The reason we are so often indignant at life, the universe, and everything, is that we feel cheated. We each want something, and yet external forces continually thwart our objectives. To escape the state of nature in which, as Hobbes would say, our lives are “nasty, brutish, and short,” we collectively organize our species into civilization.

John Locke describes in his treatises on government the nature of civilization: humans forge an implicit agreement, called the social contract, in which some liberties are surrendered for the sake of acquiring more liberty in the long run. I, for example, surrender my right to dispose of dangerous chemicals on my land, not because they will be hurtful to me, but because without proper containment, they will destroy my neighbor’s property.

Ayn Rand summarized it best: “Civilization is the process of setting men free from men.” We submit to society in order that we might escape the depredations of the savage.

Yet as Douglas Adams so astutely notes, civilization seems at times to be a complete failure, utterly destructive of the end to which it was first organized. Arthur, while lying in front of the bulldozer in order to prevent the driver from knocking his house down, asks, quite sensibly, why the bypass must be built. “It’s a bypass!” Mr. Prosser, the driver, yells back. “You’ve got to build bypasses.”

How elucidating.

Unfortunately, this philosophy is all too prominent in the modern West. “It’s healthcare! You’ve got to have healthcare.” “It’s social security! You’ve got to have social security.” “It’s car insurance! You’ve got to have car insurance.”

I would be the last to dispute the value of insurance and retirement savings. The question we must ask, however, is, “At what cost?” What must we pay for these things? And each individual must ultimately decide for himself where it is worthwhile for him to invest his resources. Arthur has nothing against bypasses personally. He simply values his house more.

The sole object of civilization is to set man free, and we find that the collective power of humanity, while capable of exponentially greater good than the isolated bohemian, is likewise capable of exponentially greater evil.
Freedom’s ambiguity

There is a very simple reason for this – the logical fallacy of equivocation. We have equivocated our term freedom to mean a variety of terms. We remember that our ultimate objective is liberty – but to the liberal of today, freedom means not freedom from coercion, but freedom from want. Society wants bypasses, so let us build them! Society wants medical care, so let us provide it for them!
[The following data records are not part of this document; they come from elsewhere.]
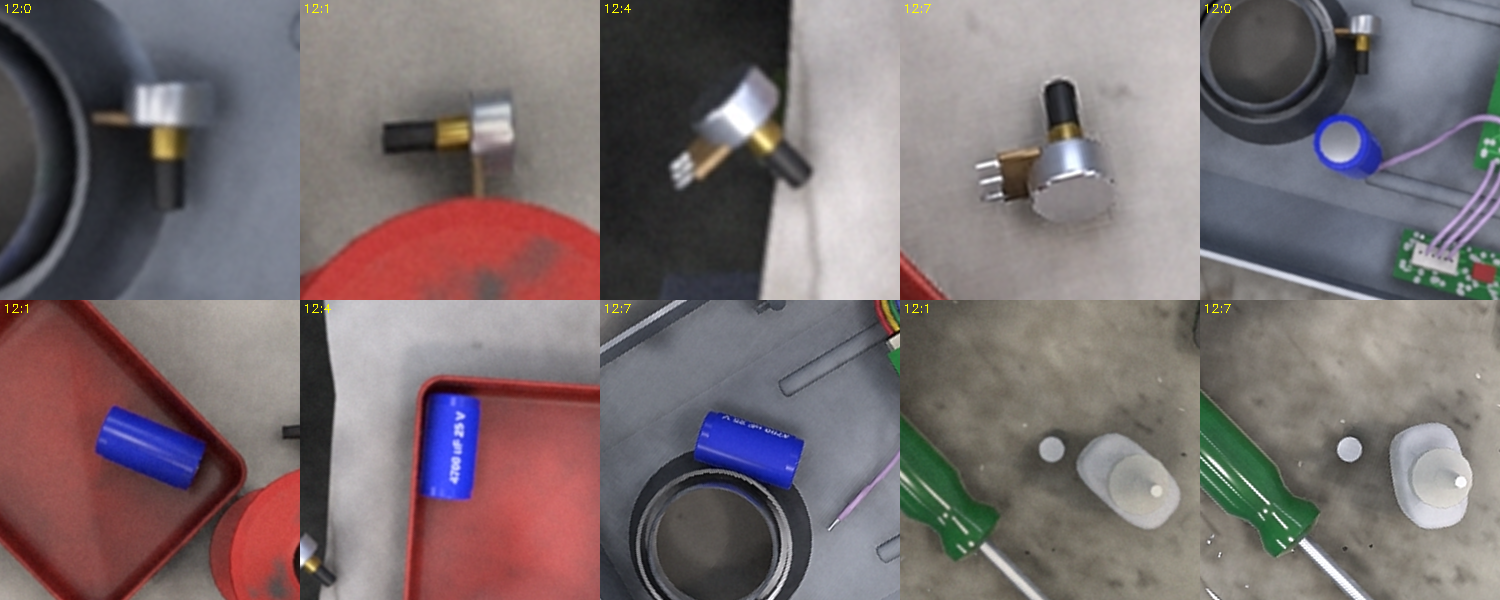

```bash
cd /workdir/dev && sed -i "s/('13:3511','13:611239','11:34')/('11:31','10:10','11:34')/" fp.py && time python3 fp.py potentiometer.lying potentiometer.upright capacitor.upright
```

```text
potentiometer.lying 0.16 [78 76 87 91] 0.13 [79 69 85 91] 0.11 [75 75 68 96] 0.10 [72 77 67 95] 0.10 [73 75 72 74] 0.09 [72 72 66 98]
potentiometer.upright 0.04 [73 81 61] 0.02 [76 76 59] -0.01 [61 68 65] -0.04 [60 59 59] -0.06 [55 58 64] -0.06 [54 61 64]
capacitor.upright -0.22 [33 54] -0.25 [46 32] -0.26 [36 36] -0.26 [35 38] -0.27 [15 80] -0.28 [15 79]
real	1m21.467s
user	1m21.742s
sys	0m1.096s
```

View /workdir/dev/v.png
But any attempt to ensure freedom from want results in arbitrary coercion. Arthur’s house has to be removed, for the benefit of the culture. Suddenly, as he powerlessly watches the destruction of his home, he realizes that the state of nature has been replaced with a far more coercive tyranny.

Of course, those in charge aren’t likely to see their actions as despotic. “It’s not as if it’s a particularly nice house,” Mr. Prosser attempts to console Arthur. And when the Vogons train their cannons on Earth, they patiently explain: “There’s no point in acting all surprised about it. All of the planning charts have been on display for fifty years, in your local planning department in Alpha Centauri, so you’ve had plenty of time to lodge a formal complaint, and it’s too late to make a fuss now.” And then the Earth goes the way of Arthur’s house – obliterated in a casual puff of bureaucracy.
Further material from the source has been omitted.